How is the user incentivized to upskill towards finding the right tool to "bring in", installing it and then using it to solve their problem.
How do we think about about the implications of bring your own tools, knowing that unlike plugin based systems (e.g,. Chrome/extensions), MCP servers can be unconstrained in behaviour - all running within your app
ondrsh|11 months ago
Long term close to 100%. Basically all long-running, user-facing applications. I'm looking through my dock right now and I can imagine using AI tools in almost all of them. The email client could access Slack and Google Drive before drafting a reply, Linear could access Git, Email and Slack in an intelligent manner and so on. For Spotify I'm struggling right now, but I'm sure there'll soon be some kind of Shazam MCP server you can hum some tunes into.
> How is the user incentivized to upskill towards finding the right tool to "bring in", installing it and then using it to solve their problem.
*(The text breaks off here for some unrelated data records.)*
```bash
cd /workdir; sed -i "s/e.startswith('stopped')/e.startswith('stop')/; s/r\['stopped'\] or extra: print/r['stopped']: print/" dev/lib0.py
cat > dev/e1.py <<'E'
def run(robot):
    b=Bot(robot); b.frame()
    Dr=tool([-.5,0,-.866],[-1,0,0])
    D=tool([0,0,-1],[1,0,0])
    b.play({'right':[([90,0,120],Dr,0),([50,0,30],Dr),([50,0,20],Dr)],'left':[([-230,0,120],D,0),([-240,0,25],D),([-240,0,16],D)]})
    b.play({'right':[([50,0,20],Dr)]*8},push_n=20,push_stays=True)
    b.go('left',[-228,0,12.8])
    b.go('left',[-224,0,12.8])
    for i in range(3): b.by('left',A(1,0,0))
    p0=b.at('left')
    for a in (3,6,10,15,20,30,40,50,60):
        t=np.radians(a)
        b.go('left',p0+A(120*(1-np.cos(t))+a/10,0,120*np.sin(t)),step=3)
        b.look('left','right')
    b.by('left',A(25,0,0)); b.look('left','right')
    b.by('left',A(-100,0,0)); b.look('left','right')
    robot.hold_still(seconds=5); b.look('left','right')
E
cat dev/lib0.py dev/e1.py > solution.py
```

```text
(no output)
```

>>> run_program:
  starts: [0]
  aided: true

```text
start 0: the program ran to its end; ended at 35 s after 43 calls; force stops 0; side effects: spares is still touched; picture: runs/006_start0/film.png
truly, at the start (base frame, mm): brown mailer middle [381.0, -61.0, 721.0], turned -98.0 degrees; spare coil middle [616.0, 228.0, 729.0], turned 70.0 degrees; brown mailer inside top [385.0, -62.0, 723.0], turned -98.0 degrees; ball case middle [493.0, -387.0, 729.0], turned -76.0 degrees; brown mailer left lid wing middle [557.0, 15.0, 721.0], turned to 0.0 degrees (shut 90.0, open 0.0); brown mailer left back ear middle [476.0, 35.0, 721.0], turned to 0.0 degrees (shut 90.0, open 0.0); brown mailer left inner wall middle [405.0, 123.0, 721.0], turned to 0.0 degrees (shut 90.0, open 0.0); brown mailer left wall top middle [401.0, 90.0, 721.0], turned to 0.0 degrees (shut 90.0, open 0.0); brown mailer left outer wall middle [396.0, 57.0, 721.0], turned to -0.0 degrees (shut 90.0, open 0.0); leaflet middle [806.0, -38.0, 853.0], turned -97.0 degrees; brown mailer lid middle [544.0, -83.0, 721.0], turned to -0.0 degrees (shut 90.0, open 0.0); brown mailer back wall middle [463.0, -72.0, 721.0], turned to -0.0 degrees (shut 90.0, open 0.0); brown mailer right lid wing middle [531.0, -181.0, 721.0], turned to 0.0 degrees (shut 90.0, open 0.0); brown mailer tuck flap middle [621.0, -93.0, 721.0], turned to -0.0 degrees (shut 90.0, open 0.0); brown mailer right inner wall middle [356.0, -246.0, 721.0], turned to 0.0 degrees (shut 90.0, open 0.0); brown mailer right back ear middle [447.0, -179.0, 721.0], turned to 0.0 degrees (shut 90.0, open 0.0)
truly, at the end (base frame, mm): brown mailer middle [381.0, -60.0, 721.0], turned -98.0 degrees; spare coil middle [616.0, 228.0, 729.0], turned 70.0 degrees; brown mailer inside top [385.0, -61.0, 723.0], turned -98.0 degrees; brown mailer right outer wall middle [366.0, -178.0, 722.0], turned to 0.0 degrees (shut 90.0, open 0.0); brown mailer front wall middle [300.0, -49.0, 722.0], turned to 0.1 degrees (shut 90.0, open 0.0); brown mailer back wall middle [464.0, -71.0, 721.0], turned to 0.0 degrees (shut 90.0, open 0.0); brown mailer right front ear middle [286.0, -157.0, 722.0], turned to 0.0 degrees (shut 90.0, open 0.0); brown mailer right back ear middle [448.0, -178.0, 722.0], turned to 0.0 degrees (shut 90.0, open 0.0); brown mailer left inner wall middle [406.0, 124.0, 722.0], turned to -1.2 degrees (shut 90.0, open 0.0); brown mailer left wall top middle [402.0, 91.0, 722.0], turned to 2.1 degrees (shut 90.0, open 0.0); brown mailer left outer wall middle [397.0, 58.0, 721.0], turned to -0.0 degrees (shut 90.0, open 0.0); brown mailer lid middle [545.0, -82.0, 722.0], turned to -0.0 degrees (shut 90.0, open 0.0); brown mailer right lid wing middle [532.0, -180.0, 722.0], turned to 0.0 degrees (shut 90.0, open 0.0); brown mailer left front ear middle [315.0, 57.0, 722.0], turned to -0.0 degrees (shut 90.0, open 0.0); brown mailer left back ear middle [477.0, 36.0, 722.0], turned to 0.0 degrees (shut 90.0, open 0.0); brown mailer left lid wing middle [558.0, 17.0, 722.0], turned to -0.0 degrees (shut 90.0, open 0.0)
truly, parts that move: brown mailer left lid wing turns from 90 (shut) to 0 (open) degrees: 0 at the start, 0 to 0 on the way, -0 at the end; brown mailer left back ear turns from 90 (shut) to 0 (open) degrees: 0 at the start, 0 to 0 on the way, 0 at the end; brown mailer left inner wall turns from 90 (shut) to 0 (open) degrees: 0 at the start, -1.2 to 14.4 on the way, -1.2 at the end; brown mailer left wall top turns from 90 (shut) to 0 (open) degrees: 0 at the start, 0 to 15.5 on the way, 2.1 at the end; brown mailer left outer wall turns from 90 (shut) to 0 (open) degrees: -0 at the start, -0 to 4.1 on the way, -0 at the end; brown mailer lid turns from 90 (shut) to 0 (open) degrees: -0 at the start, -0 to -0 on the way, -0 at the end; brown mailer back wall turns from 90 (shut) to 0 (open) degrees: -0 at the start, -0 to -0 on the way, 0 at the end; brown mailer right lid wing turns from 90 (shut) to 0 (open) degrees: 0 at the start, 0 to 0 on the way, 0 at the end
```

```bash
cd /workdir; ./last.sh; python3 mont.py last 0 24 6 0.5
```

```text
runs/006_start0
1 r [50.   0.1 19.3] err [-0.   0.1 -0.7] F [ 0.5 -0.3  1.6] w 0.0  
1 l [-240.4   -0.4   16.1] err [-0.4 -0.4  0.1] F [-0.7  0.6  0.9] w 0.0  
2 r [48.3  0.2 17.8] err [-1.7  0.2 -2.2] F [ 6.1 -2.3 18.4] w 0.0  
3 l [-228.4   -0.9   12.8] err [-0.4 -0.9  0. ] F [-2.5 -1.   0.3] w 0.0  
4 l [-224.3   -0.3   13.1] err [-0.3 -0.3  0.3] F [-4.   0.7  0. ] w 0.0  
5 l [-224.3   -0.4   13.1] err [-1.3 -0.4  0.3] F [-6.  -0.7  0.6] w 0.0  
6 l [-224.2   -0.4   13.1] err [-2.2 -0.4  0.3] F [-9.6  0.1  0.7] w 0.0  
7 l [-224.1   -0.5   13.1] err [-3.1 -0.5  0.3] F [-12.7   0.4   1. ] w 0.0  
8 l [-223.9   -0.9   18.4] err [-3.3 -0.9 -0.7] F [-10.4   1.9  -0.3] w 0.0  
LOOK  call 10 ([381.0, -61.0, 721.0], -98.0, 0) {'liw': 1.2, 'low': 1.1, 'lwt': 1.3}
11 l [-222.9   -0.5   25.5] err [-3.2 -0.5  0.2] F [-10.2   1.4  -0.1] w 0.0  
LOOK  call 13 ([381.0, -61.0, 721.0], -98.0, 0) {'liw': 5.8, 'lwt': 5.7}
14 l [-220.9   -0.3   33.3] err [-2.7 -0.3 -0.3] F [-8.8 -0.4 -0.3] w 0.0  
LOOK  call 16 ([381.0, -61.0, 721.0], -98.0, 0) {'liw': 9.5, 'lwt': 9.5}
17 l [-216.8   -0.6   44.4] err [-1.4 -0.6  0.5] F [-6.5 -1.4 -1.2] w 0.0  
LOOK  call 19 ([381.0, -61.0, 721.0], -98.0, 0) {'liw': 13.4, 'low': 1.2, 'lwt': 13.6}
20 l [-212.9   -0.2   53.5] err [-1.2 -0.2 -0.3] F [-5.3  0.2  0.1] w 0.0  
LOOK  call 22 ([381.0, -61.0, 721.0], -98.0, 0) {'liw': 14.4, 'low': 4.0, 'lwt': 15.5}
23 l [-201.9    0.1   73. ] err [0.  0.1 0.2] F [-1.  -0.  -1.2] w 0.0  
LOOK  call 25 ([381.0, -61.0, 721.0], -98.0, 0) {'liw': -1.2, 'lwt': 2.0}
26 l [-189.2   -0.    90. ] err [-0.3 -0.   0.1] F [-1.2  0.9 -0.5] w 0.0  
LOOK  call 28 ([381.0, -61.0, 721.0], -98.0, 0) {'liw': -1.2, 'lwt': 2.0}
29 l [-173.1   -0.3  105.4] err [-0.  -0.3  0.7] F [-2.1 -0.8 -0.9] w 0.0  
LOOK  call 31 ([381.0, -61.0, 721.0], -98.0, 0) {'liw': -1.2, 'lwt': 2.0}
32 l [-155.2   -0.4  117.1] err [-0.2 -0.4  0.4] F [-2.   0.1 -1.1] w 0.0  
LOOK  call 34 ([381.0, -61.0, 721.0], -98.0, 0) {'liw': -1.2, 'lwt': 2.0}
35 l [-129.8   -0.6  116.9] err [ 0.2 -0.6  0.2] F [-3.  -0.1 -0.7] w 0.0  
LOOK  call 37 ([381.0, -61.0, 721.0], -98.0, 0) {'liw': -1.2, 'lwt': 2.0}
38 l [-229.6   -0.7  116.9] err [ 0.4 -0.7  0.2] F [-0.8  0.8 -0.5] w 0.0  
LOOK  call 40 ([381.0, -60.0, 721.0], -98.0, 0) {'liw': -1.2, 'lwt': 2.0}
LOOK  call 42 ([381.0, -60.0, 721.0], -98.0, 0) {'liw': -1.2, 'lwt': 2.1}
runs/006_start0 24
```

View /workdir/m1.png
This will be done automatically. There will be registries that LLMs will be able to look through. You just ask the LLM nicely to add a tool, it then looks one up and asks you for confirmation. Running servers locally is an issue right now because local deployment is non-trivial, but this could be solved via something like WASM.
> How do we think about about the implications of bring your own tools, knowing that unlike plugin based systems (e.g,. Chrome/extensions), MCP servers can be unconstrained in behaviour - all running within your app
There are actually 3 different security issues here.
#1 is related to the code the MCP server is running, i.e. the tools themselves. When running MCP servers remotely this obviously won't be an issue, when running locally I hope WASM can solve this.
#2 is that MCP servers might be able to extract sensitive information via tool call arguments. Client applications should thus ask for confirmation for every tool call. This is the hardest to solve because in practice, people won't bother checking.
#3 is that client applications might be able to extract sensitive information from local servers via tool results (or resources). Since the user has to set up local servers themselves right now, this is not a huge issue now. Once LLMs set them up, they will need to ask for confirmation.
amerine|11 months ago
Well said.
freeone3000|11 months ago
ondrsh|11 months ago
HATEOAS is great for web-like structures because in each response it not only includes the content, but also all actions the client can take (usually via links). This is critical for architectures without built-in structure — unlike Gopher which has menus and FTP and Telnet which have stateful connections — because otherwise a client arriving at some random place has no indication on what to do next. MCP tackles this by providing a stateful connection (similar to FTP) and is now moving toward static entry points similar to Gopher menus.
I specifically wrote about why pure HATEOAS should come back instead of MCP: https://www.ondr.sh/blog/ai-web
TeMPOraL|11 months ago
(Not even webshit is best used by REST, as evidenced by approximately every "REST" API out there, designed as RPC over HTTP pretending it's not.)
kblissett|11 months ago
ondrsh|11 months ago
Plugins have pre-defined APIs. You code your application against the plugin API and plugin developers do the same. Functionality is being consumed directly through this API — this is level 1.
MCP is a meta-protocol. Think of it as an API that lets arbitrary plugins announce their APIs to the application at runtime. MCP thus lives one level above the plugin's API level. MCP is just used to exchange information about the level 1 API so that the LLM can then call the plugin's level 1 API at runtime.
This only works because LLMs can understand and interpret arbitrary APIs. Traditionally, developers needed to understand an API at design-time, but now LLMs can understand an API at runtime. And because this can now happen at runtime, users (instead of developers) can add arbitrary functionality to applications.